As is apparent from the above embodiments, according to the present invention, the first and second omnidirectional microphones, which are arranged in a straight line at a distance from each other, and the first and second omnidirectional microphones are not provided. A third omnidirectional microphone arranged on a vertical bisector of a line connecting the directional microphones, a first high-pass filter connected to the first omnidirectional microphone, and a second omnidirectional microphone A second high-pass filter, a delay device connected to a third omnidirectional microphone,
A first subtractor that subtracts the output of the delay device from the output of the first high-pass filter, a second subtractor that subtracts the output of the delay device from the output of the second high-pass filter, and first and second subtractors The first and second variable mixers for mixing the outputs of and with different mixing ratios, and the controller for controlling the mixing ratios of the first and second variable mixers are provided. Since the range is directional, stereo zoom sound can be picked up in sync with the image, and it is less susceptible to noise such as vibration, proximity noise, wind, etc., so it vibrates inside like a video-integrated camera. Can be built into equipment that has a noise source or a noise source,
It is possible to reduce the size and weight of these devices as a whole. further,
A microphone device in which the main axes of the three omnidirectional microphones are arranged in parallel and in the same direction and fixed so that the three omnidirectional microphones integrally vibrate, which is advantageous for vibration. Can be provided.

[Brief description of drawings]

FIG. 1 is a block diagram showing a configuration of a microphone device according to an embodiment of the present invention.

FIG. 2 is a directional pattern diagram of the device when a = 1.

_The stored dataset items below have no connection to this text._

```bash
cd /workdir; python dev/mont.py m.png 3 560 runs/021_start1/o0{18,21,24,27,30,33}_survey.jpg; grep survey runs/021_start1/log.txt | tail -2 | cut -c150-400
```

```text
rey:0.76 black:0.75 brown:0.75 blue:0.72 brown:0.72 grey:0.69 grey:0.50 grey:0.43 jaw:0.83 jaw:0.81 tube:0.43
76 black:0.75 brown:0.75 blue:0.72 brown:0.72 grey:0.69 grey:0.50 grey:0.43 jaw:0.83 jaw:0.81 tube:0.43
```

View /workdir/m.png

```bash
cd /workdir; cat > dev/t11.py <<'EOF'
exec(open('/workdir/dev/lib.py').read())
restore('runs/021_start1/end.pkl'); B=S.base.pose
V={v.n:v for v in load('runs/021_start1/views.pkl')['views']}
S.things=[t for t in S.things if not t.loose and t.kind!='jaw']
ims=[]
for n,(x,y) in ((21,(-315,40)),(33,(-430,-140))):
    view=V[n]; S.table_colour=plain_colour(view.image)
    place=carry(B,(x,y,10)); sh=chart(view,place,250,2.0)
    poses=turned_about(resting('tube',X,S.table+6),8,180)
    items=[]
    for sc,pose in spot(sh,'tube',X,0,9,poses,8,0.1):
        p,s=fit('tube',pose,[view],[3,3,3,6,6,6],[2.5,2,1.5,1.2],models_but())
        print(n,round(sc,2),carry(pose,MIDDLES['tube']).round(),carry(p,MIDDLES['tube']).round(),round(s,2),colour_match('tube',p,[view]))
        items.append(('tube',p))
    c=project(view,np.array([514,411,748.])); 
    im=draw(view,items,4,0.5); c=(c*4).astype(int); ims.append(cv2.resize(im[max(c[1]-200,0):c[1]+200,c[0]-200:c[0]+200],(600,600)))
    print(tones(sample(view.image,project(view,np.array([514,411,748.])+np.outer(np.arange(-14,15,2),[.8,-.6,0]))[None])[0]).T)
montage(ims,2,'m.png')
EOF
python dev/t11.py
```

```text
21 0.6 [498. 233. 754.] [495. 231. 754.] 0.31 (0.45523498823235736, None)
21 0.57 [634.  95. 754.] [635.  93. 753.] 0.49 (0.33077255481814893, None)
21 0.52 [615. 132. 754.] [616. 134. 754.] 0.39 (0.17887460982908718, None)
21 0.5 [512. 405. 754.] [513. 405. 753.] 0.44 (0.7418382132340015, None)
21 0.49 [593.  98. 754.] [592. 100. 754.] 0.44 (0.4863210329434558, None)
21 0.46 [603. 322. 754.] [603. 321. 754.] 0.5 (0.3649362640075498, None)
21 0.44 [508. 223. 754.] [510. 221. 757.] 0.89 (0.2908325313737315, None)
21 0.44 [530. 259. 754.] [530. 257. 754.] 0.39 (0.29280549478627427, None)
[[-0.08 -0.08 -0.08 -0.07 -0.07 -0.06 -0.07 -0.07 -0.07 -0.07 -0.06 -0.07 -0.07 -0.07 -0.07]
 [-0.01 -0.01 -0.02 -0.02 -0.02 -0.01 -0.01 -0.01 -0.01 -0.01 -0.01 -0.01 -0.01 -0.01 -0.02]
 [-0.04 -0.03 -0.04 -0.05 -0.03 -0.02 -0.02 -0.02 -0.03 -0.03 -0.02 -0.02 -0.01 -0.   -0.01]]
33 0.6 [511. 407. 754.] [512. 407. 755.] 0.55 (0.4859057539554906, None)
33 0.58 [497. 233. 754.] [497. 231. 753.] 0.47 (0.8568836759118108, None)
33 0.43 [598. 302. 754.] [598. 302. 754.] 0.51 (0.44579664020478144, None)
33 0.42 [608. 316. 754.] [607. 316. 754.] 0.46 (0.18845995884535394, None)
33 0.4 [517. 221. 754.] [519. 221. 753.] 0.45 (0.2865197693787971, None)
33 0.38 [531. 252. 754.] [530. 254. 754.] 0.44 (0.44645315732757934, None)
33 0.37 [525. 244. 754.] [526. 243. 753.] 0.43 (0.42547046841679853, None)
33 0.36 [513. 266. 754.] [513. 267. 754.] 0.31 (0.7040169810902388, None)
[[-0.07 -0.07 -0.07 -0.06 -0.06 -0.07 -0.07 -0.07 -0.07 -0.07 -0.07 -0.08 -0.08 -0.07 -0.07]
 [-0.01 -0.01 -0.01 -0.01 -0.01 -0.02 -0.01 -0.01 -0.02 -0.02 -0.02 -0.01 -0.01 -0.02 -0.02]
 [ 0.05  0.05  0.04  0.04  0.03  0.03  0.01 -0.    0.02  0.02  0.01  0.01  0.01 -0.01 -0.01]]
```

FIG. 3 is a directional pattern diagram of the device when a = 0.75.

FIG. 4 is a directional pattern diagram of the device when a = 0.5.

[Explanation of symbols]

 1 1st omnidirectional microphone 2 2nd omnidirectional microphone 3 3rd omnidirectional microphone 4 1st high-pass filter 5 2nd high-pass filter 6 Delay device 7 1st subtractor 8 2nd subtraction Device 9 first variable mixer 10 second variable mixer 11 controller

Claims (2)

[Claims] 1. A first omnidirectional microphone and a second omnidirectional microphone, which are arranged in a straight line at a distance from each other, and the first and second microphones.
A third omnidirectional microphone arranged on a perpendicular bisector of a line segment connecting the omnidirectional microphones, a first high-pass filter connected to the first omnidirectional microphone, and the second omnidirectional microphone. A second high-pass filter connected to the omnidirectional microphone, a delay device connected to the third omnidirectional microphone, and a second subtractor for subtracting the output of the delay device from the output of the first high-pass filter. 1 subtractor, a second subtractor that subtracts the output of the delay device from the output of the second high-pass filter, and the outputs of the first and second subtractors are mixed by changing the mixing ratio. A microphone device comprising first and second variable mixers and a controller for controlling a mixing ratio in the first and second variable mixers. 2. The omnidirectional microphones are arranged so that their directional main axes are parallel and in the same direction, and the three omnidirectional microphones are fixed so as to integrally vibrate. 1. The microphone device according to 1.